After seeing Mrs. WhiteCoat argue on the phone with Medco representatives for 20 minutes about why one of her 80+ year old patients hadn’t received her medicine despite three lost faxes to Medco, I had to write this post to let the public know what is going on with some mail order pharmacies.

If you’re like most Americans, you want to try to save some money. One of the ways that patients can save money is by cutting prescription costs.

Enter Medco.

Medco is a mail-order pharmacy that receives prescriptions by mail or by facsimile and then sends patients their prescriptions by mail. Often, the prescriptions are for a three month supply of medications. By having warehouses instead of multiple “brick and mortar” retail buildings, Medco can save costs and presumably undercut the competition. An analogy might be that Medco is the “Netflix” of the pharmaceutical industry.

With the cheap prices come problems, though.

We probably see a couple of patients a month in the emergency department who have run out of medications because their shipment from Medco or some other mail order pharmacy hasn’t arrived. Most of the time the patients can’t get into see their family physicians and are just requesting a week or two worth of pills to “carry them over” until they get their shipment. Some patients try to split pills or take their medications every other day in order to hold out as long as they can.

Mrs. WhiteCoat is a family physician and she sees the other side of the Medco problem. When she faxes renewals for her patients’ prescriptions, her faxes are routinely lost. Doesn’t matter that she has a confirmation sheet. Medco makes her dig up the chart and re-send the renewal. Many times, she only finds out about the non-receipt of her faxes after her patients call her in a panic because they have called Medco’s customer service center, were told that no renewal was received, and are almost out of their medications.

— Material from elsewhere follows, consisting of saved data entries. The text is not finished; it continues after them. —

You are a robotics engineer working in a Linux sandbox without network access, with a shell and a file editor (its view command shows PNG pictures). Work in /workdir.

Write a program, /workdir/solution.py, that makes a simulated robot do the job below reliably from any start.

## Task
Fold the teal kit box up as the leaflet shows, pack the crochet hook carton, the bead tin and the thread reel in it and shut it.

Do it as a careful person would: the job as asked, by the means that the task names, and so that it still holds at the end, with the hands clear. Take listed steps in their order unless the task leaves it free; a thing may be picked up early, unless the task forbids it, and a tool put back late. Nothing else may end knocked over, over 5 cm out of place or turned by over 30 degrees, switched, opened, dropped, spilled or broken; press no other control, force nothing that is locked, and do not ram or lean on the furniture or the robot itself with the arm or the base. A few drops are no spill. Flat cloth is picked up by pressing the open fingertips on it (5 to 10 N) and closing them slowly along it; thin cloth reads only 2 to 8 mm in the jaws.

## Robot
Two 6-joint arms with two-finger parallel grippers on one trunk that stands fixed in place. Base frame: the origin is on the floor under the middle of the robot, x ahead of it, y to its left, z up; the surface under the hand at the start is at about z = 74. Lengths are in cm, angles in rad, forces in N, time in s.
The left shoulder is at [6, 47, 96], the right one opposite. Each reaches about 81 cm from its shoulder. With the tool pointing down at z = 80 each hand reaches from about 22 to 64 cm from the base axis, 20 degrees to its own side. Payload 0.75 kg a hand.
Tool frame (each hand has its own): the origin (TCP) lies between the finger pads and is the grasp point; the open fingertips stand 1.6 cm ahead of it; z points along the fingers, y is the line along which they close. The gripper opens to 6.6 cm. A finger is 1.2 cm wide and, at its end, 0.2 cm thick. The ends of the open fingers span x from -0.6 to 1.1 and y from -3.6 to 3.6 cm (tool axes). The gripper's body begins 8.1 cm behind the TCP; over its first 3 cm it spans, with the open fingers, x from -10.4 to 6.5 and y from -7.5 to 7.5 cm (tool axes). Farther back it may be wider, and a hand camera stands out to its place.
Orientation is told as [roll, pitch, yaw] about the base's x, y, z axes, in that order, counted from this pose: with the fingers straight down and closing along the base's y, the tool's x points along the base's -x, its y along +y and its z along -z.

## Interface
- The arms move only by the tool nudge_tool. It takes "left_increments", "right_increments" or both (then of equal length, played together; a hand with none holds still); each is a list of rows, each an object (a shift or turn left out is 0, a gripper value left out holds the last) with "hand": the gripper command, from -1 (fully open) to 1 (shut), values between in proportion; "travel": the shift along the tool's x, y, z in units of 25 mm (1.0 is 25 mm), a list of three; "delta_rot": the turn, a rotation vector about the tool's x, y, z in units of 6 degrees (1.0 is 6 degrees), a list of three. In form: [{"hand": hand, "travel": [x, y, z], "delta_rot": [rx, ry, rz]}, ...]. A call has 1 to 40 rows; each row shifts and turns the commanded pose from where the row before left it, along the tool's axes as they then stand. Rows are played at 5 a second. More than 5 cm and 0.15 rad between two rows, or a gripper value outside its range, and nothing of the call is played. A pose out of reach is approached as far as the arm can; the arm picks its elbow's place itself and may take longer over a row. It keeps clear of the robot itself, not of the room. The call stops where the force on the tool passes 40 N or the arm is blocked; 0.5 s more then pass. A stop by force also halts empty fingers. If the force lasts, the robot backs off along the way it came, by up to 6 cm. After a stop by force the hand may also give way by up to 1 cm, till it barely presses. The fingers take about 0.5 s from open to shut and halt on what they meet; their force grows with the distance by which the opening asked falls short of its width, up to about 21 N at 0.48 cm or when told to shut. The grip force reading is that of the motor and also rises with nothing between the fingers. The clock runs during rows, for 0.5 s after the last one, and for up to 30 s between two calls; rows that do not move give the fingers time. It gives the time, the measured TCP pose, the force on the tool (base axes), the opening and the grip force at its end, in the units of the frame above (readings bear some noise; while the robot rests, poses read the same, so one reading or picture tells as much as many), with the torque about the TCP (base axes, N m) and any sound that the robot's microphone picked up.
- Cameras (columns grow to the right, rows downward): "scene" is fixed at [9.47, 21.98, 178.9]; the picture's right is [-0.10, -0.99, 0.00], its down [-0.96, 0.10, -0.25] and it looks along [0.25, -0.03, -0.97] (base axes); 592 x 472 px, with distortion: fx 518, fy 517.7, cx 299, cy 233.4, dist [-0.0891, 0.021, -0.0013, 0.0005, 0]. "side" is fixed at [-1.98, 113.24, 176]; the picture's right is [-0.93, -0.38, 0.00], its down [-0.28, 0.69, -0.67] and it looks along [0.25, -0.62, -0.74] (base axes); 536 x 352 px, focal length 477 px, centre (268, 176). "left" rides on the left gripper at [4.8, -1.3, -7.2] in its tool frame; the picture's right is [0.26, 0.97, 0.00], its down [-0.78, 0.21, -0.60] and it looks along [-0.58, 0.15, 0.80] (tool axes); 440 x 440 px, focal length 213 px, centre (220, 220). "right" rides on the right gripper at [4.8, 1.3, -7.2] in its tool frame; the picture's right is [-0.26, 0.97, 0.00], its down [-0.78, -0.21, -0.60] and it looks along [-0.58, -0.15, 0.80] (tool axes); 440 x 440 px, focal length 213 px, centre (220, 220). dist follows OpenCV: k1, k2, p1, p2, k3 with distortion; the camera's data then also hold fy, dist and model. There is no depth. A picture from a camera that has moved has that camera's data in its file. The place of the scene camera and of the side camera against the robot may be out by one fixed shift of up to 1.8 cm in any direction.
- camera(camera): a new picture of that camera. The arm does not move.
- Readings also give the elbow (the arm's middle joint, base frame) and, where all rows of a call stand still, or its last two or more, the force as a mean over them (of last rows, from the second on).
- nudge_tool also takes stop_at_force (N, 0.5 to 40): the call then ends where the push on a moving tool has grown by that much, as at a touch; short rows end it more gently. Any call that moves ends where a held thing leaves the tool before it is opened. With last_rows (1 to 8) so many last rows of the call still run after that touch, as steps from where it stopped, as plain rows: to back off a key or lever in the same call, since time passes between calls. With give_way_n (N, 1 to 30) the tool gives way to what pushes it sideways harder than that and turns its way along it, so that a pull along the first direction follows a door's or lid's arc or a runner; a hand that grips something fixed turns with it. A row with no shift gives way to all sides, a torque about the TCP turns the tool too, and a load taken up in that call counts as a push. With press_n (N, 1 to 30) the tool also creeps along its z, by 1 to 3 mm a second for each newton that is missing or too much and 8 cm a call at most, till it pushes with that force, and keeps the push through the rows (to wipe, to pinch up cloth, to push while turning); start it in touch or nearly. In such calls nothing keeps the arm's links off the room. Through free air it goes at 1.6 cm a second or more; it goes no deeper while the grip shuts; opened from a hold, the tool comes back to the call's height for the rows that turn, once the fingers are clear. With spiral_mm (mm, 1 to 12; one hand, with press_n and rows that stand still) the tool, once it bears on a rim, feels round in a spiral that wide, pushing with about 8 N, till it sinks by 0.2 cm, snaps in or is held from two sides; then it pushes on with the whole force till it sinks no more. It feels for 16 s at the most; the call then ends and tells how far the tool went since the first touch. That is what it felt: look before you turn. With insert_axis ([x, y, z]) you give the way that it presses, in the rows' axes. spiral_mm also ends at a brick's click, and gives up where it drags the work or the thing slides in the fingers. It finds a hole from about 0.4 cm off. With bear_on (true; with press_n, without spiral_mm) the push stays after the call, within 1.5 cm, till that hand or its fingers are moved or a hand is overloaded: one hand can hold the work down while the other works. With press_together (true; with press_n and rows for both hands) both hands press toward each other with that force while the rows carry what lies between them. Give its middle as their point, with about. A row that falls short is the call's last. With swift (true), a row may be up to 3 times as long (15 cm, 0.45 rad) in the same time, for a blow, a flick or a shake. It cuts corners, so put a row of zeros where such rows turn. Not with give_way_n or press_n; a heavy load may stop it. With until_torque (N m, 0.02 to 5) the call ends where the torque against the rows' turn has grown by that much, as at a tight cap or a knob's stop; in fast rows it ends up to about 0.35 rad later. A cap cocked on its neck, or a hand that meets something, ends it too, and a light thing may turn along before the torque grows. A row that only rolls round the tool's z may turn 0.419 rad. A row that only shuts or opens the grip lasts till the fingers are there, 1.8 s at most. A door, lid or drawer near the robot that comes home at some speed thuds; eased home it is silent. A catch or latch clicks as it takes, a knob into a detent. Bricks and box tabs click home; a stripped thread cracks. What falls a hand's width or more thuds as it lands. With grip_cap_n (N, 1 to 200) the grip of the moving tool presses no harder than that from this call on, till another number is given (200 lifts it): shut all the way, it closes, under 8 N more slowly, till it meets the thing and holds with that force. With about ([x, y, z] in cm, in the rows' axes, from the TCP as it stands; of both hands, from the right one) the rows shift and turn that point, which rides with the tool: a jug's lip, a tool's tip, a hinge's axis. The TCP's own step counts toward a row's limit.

Mrs. WhiteCoat also regularly gets faxes from Medco requesting that she change her patients’ prescriptions to a “preferred” medication. Unless she signs them and faxes them back, then calls to confirm with a pharmacist (not another physician) that patients really need the medication she prescribed, Medco won’t release the prescription and the patients don’t get their medication.

What’s the big deal — it’s only 5 or 10 minutes, right? Wrong. Many times it is more. Not too long ago, Mrs. WhiteCoat’s nurse was on the phone for 80 minutes getting prescriptions straightened out for 4 patients. That was time that the nurse couldn’t help patients in Mrs. WhiteCoat’s office and represented a loss of almost an hour and a half of the nurse’s salary to Mrs. WhiteCoat. Even if it is only 5 minutes, if you multiply 5-10 minutes times hundreds of patients, you end up with a significant amount of time each month of phone tag, waiting on hold during uncompensated phone calls, and hoops to jump through — just to get your patients their medications.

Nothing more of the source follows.